7. S'il fait valoir que sa vie privée et familiale se trouve en France dès lors qu'il peut y vivre librement son homosexualité, M. A..., célibataire sans enfant à charge, ne justifie pas disposer d'attaches privées ou familiales en France, et n'établit ni même n'allègue être dépourvu de toute attache dans son pays d'origine. Dans ces conditions, M. A..., qui ne peut utilement à l'appui de ce moyen invoquer la répression de l'homosexualité dans son pays d'origine, n'est pas fondé à soutenir que la préfète du Val-de-Marne aurait porté à son droit au respect de sa vie privée et familiale une atteinte disproportionnée aux buts en vue desquels la décision a été prise. Par suite, le moyen tiré de la violation des stipulations de l'article 8 de la convention européenne de sauvegarde des droits de l'homme et des libertés fondamentales doit être écarté. Pour les mêmes motifs de fait, le moyen tiré de l'erreur manifeste d'appréciation des conséquences de cette mesure d'éloignement sur sa situation personnelle doit également être écarté.
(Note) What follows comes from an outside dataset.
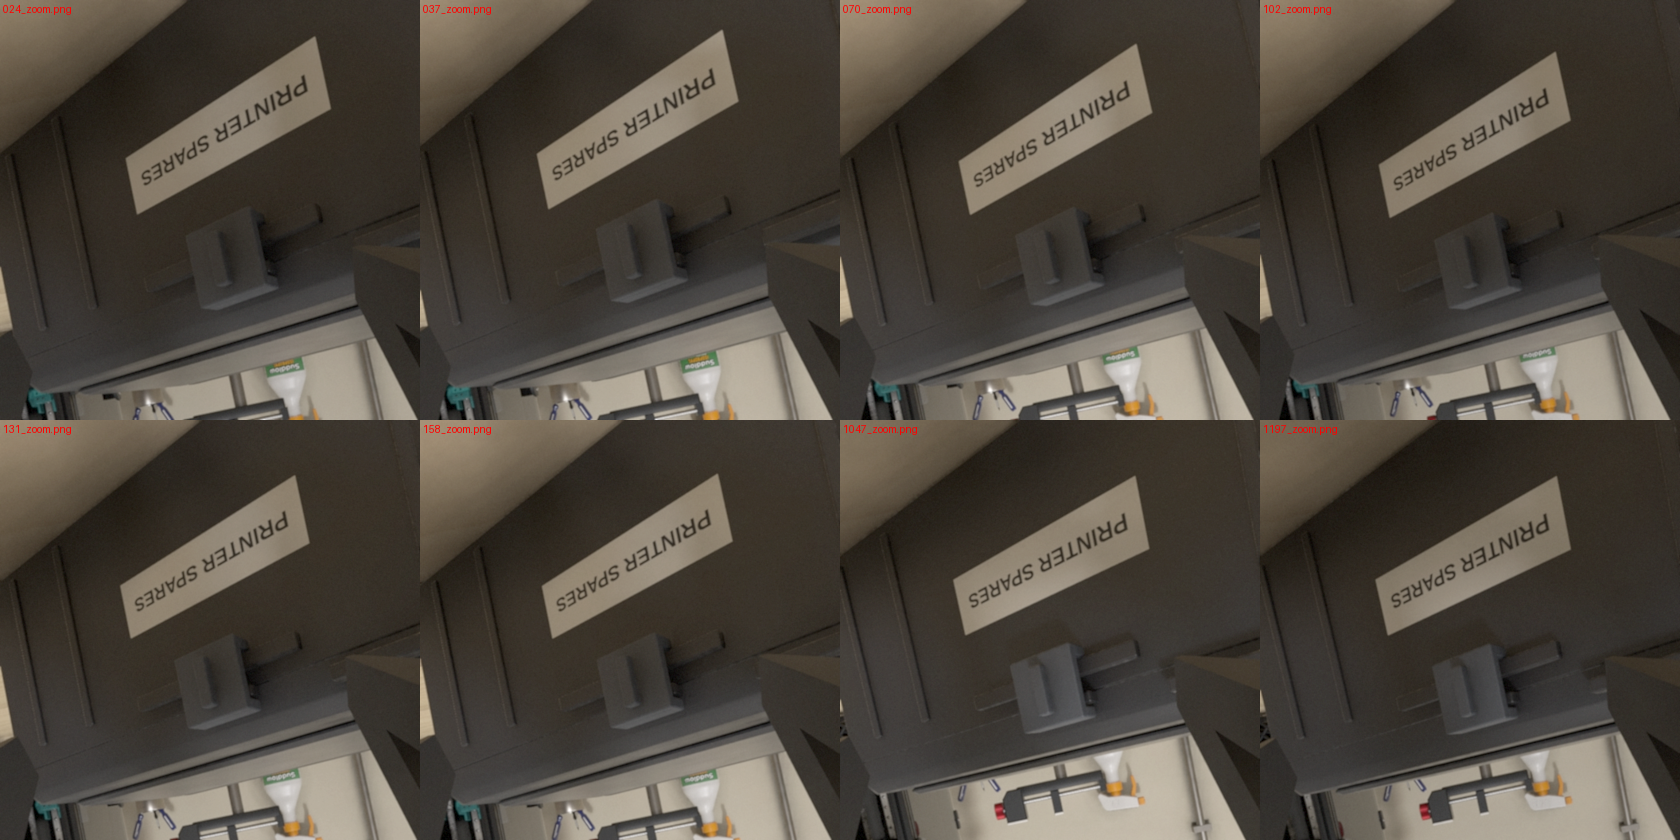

8. En troisième lieu, le moyen tiré de la méconnaissance des stipulations de l'article 3 de la convention européenne de sauvegarde des droits de l'homme et des libertés fondamentales est inopérant à l'encontre de la décision portant obligation de quitter le territoire qui n'a pas pour objet ni pour effet de fixer le pays à destination duquel M. A... pourra être éloigné d'office. En tout état de cause, M. A... ne produit aucun élément à l'appui de son allégation selon laquelle il risquerait de subir personnellement des traitements inhumains ou dégradants en cas de retour dans son pays d'origine.
9. Il résulte de tout ce qui précède que M. A... n'est pas fondé à soutenir que c'est à tort que, par le jugement attaqué, le tribunal administratif de Melun a rejeté sa demande. Par suite, ses conclusions à fin d'injonction et d'astreinte et celles relatives aux frais de l'instance doivent également être rejetées.
DÉCIDE :
Article 1er : Il n'y a pas lieu de statuer sur la demande d'aide juridictionnelle à titre provisoire présentée par M. A....
Article 2 : La requête de M. A... est rejetée.
Article 3 : Le présent arrêt sera notifié à M. D... A..., au ministre de l'intérieur et à Me Vignola.
Copie en sera adressée à la préfète du Val-de-Marne.
Délibéré après l'audience du 3 octobre 2024, à laquelle siégeaient :
- M. Barthez, président de chambre,
- M. Delage, président assesseur,
- Mme Lellig, première conseillère.
Rendu public par mise à disposition au greffe de la cour, le 28 octobre 2024.
Le rapporteur,
Ph. DELAGELe président,
A. BARTHEZ
La greffière,
E. VERGNOL
La République mande et ordonne au ministre de l'intérieur en ce qui le concerne, ou à tous commissaires de justice à ce requis en ce qui concerne les voies de droit commun contre les parties privées, de pourvoir à l'exécution de la présente décision.